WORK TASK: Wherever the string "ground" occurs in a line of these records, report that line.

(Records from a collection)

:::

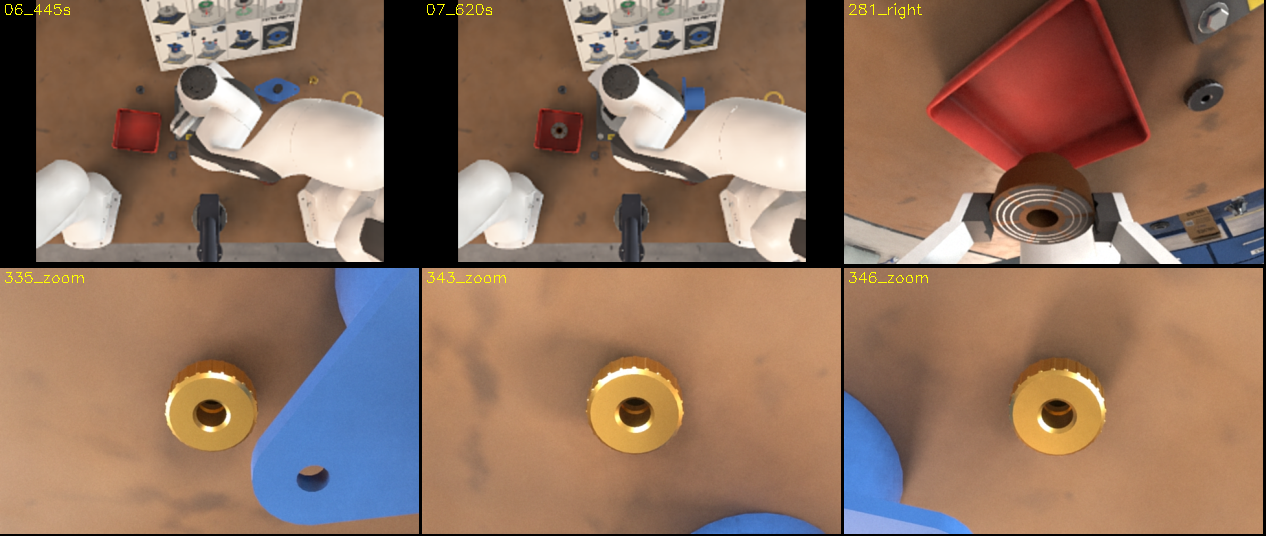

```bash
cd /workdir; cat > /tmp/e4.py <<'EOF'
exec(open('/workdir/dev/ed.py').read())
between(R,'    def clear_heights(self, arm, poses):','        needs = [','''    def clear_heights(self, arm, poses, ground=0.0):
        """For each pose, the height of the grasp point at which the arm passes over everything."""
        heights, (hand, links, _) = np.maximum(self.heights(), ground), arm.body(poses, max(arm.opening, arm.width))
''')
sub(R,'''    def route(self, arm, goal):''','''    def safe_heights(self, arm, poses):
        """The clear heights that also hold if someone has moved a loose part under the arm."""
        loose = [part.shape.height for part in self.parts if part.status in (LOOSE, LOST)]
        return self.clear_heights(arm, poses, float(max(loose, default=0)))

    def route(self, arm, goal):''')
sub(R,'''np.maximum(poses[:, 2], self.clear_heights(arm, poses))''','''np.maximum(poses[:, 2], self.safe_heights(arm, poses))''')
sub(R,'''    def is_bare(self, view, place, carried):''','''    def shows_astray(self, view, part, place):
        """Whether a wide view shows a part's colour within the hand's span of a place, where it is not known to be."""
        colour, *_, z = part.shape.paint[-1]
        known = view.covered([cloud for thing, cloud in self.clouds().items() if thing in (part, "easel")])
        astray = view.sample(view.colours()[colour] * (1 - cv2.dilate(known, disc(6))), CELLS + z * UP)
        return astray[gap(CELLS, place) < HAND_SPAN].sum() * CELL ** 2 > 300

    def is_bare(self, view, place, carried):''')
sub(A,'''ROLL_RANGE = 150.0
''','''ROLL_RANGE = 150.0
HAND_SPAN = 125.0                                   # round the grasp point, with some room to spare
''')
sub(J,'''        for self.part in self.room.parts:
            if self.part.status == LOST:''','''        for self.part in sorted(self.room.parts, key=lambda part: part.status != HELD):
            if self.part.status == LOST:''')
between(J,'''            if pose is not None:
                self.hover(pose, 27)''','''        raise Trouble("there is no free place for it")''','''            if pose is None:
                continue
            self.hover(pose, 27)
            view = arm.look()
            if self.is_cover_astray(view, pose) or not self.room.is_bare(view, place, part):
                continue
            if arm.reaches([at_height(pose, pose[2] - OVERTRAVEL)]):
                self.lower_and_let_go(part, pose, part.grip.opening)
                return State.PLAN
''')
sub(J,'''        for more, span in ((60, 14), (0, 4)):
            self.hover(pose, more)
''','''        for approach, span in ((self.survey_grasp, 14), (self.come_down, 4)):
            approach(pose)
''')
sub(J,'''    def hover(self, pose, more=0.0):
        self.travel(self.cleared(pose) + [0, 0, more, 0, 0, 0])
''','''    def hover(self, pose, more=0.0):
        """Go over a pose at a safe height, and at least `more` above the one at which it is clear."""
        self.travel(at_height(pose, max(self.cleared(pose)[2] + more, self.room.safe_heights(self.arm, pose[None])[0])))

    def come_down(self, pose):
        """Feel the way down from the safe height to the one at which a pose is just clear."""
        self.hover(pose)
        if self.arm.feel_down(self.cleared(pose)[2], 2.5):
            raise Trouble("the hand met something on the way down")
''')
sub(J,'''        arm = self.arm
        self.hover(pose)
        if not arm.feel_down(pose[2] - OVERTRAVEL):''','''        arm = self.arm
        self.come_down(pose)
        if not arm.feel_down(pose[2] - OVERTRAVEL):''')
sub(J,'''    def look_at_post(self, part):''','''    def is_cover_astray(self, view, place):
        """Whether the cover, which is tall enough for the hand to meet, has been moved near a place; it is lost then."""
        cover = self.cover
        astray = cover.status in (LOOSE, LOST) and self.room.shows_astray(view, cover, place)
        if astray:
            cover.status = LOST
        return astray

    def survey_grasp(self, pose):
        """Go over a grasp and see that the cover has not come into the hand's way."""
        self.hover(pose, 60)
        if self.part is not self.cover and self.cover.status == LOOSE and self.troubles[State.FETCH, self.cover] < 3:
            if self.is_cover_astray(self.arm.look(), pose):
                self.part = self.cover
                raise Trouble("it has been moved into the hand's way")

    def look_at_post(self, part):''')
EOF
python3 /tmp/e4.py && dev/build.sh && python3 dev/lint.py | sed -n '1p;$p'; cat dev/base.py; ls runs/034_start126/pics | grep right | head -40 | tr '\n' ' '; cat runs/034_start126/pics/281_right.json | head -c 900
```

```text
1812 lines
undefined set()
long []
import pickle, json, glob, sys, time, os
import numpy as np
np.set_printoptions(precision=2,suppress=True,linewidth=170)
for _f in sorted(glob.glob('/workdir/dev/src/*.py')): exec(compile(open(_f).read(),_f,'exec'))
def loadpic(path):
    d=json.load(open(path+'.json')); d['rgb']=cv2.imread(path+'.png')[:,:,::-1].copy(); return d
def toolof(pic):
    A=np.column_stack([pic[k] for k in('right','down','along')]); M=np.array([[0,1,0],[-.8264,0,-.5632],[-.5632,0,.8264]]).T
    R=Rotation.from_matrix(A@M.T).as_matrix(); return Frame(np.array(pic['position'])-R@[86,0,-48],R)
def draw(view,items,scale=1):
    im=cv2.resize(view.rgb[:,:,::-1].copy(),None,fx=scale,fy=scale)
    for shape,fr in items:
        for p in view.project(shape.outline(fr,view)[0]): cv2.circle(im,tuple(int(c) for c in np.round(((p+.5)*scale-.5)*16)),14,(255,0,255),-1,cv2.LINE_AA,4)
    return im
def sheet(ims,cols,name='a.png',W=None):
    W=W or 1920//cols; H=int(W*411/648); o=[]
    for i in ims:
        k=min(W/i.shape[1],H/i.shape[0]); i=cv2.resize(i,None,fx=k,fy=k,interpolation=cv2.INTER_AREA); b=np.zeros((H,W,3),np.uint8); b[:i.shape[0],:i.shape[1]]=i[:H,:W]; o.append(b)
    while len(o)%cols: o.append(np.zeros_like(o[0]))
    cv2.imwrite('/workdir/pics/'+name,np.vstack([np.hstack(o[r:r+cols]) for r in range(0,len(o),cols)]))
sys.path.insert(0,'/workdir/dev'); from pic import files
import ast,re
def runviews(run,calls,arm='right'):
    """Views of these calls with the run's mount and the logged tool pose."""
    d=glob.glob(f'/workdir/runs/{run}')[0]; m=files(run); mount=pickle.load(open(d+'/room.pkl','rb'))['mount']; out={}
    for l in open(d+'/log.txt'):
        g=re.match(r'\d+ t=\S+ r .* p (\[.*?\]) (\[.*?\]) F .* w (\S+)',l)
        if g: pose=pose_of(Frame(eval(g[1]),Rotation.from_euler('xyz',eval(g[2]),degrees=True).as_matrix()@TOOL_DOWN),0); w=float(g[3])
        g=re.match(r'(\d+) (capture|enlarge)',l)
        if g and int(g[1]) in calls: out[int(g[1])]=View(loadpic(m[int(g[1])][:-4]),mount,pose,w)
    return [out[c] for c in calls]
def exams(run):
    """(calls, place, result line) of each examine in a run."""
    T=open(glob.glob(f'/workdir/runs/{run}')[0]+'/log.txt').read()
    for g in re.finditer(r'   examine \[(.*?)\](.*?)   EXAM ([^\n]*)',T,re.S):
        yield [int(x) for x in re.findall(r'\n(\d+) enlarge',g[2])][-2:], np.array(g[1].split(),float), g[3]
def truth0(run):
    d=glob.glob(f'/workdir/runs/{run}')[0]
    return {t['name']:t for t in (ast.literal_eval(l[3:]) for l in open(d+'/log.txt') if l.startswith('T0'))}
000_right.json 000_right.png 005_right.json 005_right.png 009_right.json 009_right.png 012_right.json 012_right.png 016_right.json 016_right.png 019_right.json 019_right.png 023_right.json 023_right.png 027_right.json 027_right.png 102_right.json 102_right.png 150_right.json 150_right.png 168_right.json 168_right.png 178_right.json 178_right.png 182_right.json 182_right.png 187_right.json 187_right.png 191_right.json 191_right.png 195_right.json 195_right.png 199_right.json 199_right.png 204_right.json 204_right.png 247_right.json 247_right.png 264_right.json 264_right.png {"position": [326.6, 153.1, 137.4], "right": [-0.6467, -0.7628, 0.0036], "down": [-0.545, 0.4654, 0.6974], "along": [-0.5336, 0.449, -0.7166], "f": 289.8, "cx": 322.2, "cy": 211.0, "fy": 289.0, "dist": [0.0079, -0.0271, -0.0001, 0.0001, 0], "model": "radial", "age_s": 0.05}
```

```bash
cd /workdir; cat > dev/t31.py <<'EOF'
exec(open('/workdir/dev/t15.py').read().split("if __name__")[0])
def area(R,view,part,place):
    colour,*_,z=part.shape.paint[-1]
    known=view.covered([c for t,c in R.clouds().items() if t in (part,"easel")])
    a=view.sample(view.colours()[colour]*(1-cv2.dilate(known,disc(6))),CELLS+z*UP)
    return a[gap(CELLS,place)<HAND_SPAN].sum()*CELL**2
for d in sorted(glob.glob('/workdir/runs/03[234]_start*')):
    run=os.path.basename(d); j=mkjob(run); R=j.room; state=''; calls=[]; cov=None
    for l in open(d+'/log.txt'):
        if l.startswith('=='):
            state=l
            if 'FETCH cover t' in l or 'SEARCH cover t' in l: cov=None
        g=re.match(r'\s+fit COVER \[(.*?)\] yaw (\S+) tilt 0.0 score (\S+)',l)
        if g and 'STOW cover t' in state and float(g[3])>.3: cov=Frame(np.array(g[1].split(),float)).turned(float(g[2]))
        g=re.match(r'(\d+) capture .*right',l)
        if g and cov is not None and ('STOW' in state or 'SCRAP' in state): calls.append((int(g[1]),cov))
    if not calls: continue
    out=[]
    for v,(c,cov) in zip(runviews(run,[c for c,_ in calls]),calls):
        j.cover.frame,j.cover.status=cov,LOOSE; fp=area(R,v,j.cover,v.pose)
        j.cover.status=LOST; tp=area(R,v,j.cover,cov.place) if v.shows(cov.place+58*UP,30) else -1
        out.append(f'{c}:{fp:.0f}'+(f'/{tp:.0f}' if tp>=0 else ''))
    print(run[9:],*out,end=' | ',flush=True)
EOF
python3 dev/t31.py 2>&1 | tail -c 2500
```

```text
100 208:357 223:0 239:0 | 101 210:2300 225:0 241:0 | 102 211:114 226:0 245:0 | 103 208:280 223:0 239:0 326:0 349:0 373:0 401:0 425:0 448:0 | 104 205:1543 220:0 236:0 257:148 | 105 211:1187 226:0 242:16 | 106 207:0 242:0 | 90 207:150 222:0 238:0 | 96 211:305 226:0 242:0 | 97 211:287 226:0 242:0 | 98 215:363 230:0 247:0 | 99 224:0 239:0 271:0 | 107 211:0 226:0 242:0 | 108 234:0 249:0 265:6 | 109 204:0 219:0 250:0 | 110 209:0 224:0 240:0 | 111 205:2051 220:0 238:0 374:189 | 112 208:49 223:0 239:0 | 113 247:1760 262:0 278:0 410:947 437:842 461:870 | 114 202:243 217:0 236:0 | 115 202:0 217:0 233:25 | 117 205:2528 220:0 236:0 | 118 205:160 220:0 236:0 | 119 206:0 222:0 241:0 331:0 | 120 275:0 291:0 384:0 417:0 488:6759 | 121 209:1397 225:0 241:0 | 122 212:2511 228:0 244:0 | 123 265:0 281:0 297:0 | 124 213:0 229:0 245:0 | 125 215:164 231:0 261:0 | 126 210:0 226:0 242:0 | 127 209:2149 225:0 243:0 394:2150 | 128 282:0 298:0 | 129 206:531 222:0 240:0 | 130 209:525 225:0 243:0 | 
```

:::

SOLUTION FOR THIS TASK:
between(R,'    def clear_heights(self, arm, poses):','        needs = [','''    def clear_heights(self, arm, poses, ground=0.0):
        heights, (hand, links, _) = np.maximum(self.heights(), ground), arm.body(poses, max(arm.opening, arm.width))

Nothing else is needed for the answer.